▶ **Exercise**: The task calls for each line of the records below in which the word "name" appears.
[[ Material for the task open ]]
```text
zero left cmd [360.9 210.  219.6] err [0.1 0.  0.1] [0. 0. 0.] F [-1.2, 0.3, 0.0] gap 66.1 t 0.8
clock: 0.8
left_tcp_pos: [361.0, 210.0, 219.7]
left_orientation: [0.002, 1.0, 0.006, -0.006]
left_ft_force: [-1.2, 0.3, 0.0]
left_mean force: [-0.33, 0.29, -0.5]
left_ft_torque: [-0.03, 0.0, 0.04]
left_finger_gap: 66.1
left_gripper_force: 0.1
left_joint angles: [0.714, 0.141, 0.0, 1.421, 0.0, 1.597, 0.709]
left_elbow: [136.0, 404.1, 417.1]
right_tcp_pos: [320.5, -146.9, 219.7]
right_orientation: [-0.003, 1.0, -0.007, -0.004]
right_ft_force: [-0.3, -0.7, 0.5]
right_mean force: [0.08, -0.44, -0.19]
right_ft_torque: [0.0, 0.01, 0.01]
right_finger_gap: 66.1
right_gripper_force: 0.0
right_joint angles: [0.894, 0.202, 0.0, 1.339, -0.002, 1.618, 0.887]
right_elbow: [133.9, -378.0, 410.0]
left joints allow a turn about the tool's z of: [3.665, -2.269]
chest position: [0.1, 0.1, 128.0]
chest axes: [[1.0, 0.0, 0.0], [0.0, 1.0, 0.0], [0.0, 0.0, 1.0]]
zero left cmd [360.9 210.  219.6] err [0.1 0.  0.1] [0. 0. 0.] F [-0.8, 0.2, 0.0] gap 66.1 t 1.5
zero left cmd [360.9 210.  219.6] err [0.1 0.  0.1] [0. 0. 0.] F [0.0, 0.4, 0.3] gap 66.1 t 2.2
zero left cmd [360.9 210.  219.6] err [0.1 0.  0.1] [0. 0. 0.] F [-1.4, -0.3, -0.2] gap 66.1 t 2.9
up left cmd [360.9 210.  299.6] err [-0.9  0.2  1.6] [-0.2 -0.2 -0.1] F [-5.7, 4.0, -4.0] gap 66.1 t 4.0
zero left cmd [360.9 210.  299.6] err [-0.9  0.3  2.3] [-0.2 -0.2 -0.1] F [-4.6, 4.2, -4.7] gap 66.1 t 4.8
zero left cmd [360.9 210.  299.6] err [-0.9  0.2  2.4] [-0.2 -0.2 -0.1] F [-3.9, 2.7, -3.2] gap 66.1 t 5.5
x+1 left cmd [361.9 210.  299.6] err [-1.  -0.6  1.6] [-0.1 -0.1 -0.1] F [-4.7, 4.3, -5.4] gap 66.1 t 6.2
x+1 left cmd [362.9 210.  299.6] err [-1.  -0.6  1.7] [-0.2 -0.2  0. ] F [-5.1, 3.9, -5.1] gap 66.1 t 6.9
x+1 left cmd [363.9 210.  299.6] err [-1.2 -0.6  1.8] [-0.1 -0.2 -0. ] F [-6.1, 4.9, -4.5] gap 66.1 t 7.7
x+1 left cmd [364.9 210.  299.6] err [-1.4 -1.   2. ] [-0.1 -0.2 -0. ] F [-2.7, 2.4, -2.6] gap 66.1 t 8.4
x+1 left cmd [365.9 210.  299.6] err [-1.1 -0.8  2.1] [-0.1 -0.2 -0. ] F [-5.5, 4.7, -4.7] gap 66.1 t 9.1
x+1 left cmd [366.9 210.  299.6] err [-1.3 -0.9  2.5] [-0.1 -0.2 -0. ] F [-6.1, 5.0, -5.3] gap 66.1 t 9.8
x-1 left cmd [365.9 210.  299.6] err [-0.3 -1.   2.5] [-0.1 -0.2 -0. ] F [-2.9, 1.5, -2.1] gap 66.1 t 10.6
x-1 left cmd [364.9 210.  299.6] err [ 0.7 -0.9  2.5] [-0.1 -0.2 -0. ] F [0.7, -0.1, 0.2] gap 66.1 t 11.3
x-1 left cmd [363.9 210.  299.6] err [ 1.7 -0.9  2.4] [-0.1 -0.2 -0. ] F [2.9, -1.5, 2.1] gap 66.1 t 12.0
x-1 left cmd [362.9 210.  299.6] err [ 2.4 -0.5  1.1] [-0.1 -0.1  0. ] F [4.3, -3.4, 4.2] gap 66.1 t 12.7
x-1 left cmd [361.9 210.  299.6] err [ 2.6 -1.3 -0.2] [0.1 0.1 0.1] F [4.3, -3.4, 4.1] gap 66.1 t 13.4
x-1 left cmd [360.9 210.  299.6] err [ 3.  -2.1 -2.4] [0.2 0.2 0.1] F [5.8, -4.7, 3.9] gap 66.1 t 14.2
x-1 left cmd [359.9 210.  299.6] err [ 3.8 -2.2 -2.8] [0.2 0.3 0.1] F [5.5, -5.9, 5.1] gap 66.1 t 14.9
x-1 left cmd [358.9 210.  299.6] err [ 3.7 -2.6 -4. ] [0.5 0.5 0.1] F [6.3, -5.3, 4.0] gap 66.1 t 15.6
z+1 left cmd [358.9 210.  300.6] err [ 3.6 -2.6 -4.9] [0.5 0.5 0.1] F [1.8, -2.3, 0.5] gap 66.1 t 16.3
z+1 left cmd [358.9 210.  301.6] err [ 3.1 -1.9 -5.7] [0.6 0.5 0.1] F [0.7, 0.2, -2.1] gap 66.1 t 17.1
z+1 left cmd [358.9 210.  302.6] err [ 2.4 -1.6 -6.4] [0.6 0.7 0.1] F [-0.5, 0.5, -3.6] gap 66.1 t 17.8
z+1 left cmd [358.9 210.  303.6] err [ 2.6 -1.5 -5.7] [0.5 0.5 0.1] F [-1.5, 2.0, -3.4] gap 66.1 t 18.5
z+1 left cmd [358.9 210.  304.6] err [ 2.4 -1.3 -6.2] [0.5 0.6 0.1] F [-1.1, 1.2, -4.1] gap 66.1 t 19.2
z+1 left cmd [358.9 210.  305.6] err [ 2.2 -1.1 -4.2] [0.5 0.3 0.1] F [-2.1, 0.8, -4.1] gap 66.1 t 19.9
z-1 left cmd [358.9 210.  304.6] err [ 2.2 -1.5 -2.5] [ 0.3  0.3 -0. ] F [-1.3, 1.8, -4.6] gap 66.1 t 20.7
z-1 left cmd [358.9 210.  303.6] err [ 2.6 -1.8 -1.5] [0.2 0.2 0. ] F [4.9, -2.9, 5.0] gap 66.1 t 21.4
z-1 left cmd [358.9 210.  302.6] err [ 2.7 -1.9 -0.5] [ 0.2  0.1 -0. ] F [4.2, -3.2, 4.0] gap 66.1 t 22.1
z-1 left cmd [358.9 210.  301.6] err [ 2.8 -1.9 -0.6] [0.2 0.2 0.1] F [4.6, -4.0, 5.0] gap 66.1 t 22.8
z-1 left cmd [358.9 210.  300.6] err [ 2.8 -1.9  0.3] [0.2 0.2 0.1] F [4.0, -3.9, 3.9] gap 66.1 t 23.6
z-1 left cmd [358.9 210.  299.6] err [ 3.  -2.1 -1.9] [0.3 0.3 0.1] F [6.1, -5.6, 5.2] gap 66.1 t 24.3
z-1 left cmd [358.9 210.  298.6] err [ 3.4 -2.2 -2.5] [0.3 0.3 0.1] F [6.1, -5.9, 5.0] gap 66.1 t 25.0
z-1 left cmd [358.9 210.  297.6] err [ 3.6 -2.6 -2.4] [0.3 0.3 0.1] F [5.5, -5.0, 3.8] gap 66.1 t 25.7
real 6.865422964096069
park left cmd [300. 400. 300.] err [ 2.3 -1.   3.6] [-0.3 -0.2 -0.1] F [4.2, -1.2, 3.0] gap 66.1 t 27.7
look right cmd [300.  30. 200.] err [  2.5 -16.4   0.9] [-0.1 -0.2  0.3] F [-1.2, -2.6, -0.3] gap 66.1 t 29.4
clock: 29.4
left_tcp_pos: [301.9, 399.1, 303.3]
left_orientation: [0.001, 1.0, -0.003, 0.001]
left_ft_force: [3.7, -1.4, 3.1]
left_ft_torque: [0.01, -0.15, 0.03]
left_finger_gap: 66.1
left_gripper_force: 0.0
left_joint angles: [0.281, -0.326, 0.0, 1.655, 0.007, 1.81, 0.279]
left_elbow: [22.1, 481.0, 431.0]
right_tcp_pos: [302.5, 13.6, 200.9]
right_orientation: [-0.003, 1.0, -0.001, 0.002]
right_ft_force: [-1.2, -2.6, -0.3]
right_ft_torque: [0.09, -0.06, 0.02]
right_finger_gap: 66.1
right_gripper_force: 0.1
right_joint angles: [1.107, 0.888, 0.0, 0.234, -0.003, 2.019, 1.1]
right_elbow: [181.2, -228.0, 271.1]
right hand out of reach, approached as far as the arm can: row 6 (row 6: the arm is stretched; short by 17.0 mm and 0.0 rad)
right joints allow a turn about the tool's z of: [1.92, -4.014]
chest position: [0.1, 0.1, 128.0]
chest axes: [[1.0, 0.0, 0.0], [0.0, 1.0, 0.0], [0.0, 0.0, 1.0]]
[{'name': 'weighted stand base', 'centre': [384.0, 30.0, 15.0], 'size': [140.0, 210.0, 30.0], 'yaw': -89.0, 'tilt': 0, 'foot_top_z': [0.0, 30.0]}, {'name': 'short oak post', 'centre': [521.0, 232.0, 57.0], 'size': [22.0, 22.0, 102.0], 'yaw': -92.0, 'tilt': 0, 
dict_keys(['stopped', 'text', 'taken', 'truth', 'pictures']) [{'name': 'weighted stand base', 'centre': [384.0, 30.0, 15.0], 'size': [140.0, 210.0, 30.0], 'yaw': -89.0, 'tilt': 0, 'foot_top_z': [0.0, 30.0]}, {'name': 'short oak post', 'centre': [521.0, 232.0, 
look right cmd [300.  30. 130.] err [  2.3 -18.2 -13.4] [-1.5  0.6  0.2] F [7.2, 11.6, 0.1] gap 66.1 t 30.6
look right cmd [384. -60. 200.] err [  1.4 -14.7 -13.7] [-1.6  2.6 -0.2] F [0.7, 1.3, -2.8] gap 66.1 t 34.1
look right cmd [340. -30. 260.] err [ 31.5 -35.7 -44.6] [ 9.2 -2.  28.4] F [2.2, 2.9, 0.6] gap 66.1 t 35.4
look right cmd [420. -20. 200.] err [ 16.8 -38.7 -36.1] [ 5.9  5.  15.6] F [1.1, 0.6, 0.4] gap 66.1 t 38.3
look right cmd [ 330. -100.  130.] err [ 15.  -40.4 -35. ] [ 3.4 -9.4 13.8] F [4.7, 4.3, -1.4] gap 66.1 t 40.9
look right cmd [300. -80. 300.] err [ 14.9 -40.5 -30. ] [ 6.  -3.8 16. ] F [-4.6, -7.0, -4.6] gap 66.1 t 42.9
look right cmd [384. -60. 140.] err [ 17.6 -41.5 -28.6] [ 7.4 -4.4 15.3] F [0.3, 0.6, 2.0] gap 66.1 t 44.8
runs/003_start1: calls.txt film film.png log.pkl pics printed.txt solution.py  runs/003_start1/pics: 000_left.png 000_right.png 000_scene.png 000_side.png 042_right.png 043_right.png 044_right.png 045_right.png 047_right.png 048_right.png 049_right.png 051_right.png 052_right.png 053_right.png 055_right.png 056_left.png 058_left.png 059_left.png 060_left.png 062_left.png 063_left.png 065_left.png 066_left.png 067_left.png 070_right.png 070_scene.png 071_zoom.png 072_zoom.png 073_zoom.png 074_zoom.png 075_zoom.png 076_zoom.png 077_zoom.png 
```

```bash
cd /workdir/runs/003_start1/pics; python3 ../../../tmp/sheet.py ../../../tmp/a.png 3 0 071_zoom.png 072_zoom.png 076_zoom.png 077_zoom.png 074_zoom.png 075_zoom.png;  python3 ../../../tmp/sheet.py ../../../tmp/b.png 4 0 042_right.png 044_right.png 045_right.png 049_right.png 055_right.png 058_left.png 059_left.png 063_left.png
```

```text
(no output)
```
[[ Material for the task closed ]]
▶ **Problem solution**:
[{'name': 'weighted stand base', 'centre': [384.0, 30.0, 15.0], 'size': [140.0, 210.0, 30.0], 'yaw': -89.0, 'tilt': 0, 'foot_top_z': [0.0, 30.0]}, {'name': 'short oak post', 'centre': [521.0, 232.0, 57.0], 'size': [22.0, 22.0, 102.0], 'yaw': -92.0, 'tilt': 0, 
dict_keys(['stopped', 'text', 'taken', 'truth', 'pictures']) [{'name': 'weighted stand base', 'centre': [384.0, 30.0, 15.0], 'size': [140.0, 210.0, 30.0], 'yaw': -89.0, 'tilt': 0, 'foot_top_z': [0.0, 30.0]}, {'name': 'short oak post', 'centre': [521.0, 232.0, 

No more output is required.